According to CountryAAH, Ahmadinejad interpreted the report as a victory. But at the same time it put him in a tight position domestic politics. Without imminent threats from the United States, he could no longer dismiss critics as traitors. It was also clear that the nuclear program was partly a game of power, capable of strengthening Iran on the international stage. Not all Iranian politicians liked it. The country's pragmatists, e.g. ex-president Ali Akbar Hashemi Rafsanjani, seemed to want to negotiate with the UN. In October, Ali Larijani, chief negotiator in contacts with the West about the program, resigned from everything to judge by a schism with the president. In November, former chief negotiator Hossein Mousavian was indicted for disclosing secret information to other countries. He was released from the charges in November. Hassan Rowhani, another former negotiator, criticized the president for his confrontation policy which he believed had aggravated the country's financial problems. Already in January, 150 members of the Majlis (Parliament) had condemned the president's economic policy and its increasing dependence on oil revenues. In June, gasoline rationing had been introduced, despite the country's huge oil reserves. At the end of the year, inflation was estimated to be up to 25 percent.

Ahmadinejad was at the center of the world's attention even in other contexts than the core program. On March 23, Iranian forces seized eight British flotists and seven naval troops at the Shatt al-Arabs outlet in the Persian Gulf. The United Kingdom claimed that the British were in Iraqi waters while Iran believed that they violated Iranian territory. The British were released on April 4, according to Ahmadinejad as "a gift to the British people". On April 16, two Swedish engineers, Stefan Johansson and Jari Hjortmar, were released, who in May 2006 had been sentenced to three years in prison for spying since photographing military buildings on an island in the Hormuz Strait.

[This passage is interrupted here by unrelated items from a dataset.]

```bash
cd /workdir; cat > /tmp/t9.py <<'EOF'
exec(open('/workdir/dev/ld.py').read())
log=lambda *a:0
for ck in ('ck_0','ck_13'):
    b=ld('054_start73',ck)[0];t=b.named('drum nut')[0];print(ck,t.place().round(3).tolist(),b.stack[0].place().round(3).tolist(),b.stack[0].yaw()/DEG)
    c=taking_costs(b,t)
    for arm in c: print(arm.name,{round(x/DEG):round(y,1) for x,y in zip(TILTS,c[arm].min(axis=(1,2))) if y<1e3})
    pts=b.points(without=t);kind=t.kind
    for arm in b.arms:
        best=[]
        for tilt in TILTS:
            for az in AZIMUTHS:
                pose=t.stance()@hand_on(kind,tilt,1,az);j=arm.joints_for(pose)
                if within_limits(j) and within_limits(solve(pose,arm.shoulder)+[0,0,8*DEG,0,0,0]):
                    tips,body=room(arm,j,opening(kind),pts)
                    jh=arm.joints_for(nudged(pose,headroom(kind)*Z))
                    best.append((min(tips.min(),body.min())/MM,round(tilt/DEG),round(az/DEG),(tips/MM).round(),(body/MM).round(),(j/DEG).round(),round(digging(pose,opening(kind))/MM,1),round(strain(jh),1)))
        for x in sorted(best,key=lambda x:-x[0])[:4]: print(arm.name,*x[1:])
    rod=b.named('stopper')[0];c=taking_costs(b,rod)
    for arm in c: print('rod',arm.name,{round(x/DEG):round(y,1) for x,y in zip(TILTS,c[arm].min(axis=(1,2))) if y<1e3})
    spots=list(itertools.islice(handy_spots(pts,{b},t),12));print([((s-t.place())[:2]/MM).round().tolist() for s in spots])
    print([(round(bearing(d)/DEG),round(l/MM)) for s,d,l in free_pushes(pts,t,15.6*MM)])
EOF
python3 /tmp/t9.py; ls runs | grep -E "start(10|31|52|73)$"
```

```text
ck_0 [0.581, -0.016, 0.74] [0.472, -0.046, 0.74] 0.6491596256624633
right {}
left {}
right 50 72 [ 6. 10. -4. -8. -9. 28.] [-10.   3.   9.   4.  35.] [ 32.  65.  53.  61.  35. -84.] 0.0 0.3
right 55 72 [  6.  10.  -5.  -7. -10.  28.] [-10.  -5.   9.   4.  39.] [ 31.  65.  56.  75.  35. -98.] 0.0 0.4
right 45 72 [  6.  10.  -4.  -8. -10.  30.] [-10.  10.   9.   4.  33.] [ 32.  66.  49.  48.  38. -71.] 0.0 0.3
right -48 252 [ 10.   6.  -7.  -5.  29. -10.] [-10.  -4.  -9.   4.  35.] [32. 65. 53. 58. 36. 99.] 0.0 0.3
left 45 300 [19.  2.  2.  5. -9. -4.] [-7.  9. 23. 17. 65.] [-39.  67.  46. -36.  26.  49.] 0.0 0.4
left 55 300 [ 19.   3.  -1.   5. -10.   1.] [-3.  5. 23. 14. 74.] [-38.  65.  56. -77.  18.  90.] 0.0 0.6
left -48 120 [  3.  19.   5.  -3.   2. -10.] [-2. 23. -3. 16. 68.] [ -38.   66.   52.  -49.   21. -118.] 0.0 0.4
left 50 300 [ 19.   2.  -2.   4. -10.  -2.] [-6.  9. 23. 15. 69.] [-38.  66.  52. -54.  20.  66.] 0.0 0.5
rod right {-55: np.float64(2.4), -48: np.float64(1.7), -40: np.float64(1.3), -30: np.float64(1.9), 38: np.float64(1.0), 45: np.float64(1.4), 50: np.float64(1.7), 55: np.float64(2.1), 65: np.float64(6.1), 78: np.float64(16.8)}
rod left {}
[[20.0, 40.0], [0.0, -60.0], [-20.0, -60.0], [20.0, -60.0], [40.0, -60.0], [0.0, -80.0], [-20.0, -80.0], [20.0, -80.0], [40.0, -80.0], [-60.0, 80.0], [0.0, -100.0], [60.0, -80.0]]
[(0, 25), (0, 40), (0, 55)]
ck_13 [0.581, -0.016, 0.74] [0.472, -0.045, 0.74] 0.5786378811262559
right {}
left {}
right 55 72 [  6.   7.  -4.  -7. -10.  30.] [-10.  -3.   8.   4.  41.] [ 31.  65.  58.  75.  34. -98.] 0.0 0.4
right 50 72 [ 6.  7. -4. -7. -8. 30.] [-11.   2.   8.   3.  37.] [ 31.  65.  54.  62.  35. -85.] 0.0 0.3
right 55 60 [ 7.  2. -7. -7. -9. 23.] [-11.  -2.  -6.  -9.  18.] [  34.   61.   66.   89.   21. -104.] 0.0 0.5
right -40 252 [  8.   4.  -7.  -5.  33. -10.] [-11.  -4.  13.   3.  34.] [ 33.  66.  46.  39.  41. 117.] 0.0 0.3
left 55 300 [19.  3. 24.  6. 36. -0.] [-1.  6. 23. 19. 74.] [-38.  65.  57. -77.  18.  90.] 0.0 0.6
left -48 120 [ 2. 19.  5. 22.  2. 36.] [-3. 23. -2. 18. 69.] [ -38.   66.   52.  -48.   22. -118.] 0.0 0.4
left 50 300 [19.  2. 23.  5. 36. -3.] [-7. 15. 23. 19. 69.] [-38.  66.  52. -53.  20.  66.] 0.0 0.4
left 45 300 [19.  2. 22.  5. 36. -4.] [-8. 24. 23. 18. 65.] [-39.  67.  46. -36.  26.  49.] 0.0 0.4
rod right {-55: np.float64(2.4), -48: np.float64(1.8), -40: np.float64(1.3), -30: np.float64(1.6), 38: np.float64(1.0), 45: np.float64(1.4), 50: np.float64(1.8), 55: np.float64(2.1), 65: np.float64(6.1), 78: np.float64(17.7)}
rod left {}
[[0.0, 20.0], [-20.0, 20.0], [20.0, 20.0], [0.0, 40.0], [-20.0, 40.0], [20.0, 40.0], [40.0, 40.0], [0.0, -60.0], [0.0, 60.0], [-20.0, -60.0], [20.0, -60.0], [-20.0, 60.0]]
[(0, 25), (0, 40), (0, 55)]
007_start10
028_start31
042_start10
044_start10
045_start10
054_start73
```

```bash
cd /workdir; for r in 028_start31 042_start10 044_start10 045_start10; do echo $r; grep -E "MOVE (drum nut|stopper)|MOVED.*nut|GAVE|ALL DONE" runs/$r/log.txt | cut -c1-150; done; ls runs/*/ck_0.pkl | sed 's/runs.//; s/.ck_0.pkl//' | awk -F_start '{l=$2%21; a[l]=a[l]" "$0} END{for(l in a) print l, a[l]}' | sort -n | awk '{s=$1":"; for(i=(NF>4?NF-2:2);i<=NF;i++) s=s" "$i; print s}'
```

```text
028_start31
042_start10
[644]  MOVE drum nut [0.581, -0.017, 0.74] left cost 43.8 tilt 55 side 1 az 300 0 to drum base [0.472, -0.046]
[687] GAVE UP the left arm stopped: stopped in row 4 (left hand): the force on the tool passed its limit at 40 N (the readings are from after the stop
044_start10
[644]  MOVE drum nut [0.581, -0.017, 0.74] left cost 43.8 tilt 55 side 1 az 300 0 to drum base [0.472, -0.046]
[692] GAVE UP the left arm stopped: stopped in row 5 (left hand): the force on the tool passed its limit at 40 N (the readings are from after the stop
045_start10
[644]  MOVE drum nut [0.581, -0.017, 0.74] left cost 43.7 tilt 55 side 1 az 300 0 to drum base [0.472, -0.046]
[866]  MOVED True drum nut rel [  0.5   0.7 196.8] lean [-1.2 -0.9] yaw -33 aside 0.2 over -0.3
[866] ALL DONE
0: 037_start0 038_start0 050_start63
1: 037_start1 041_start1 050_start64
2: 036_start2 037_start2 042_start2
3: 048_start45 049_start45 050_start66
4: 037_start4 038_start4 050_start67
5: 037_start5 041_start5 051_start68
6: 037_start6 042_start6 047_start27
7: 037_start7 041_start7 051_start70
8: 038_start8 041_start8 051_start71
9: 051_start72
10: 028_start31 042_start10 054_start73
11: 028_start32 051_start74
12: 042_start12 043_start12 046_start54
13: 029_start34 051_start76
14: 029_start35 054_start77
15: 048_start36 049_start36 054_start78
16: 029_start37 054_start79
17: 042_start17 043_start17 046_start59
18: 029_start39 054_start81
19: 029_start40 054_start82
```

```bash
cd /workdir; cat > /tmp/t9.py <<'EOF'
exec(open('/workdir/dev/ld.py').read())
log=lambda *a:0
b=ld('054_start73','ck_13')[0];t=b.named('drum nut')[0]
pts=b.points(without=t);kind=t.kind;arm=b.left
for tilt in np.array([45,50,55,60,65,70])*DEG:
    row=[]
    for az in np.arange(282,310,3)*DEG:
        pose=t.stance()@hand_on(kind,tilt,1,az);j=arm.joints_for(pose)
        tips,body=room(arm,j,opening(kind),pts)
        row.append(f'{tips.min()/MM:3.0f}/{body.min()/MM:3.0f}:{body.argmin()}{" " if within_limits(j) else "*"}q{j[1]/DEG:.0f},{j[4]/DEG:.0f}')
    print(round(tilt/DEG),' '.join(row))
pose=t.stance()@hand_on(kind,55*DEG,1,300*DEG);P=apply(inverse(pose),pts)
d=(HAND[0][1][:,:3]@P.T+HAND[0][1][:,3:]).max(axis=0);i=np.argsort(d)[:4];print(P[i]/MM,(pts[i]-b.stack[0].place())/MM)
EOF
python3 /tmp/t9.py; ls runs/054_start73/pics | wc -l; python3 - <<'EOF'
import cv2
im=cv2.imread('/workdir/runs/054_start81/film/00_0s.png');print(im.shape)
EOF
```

Russian President Vladimir Putin visited Tehran on October 16 in connection with a summit for leaders from countries around the Caspian Sea. It was the first time since a Kremlin leader visited in 1943. In December, Russia, after several delays, delivered enriched uranium to the almost completely-built nuclear power plant in Bushehr, a civilian facility under the control of the IAEA. The United States had hoped that Russia would delay the delivery further.

Several regime-critical newspapers were forced to close during the year. Two Kurdish journalists, Adnan Hassanpour and Abdolvahed "Hiva" Botimar, were sentenced to death on July 16 for defying God and national security. During the first eleven months of the year, 280 persons were executed, compared with 177 during the whole of 2006.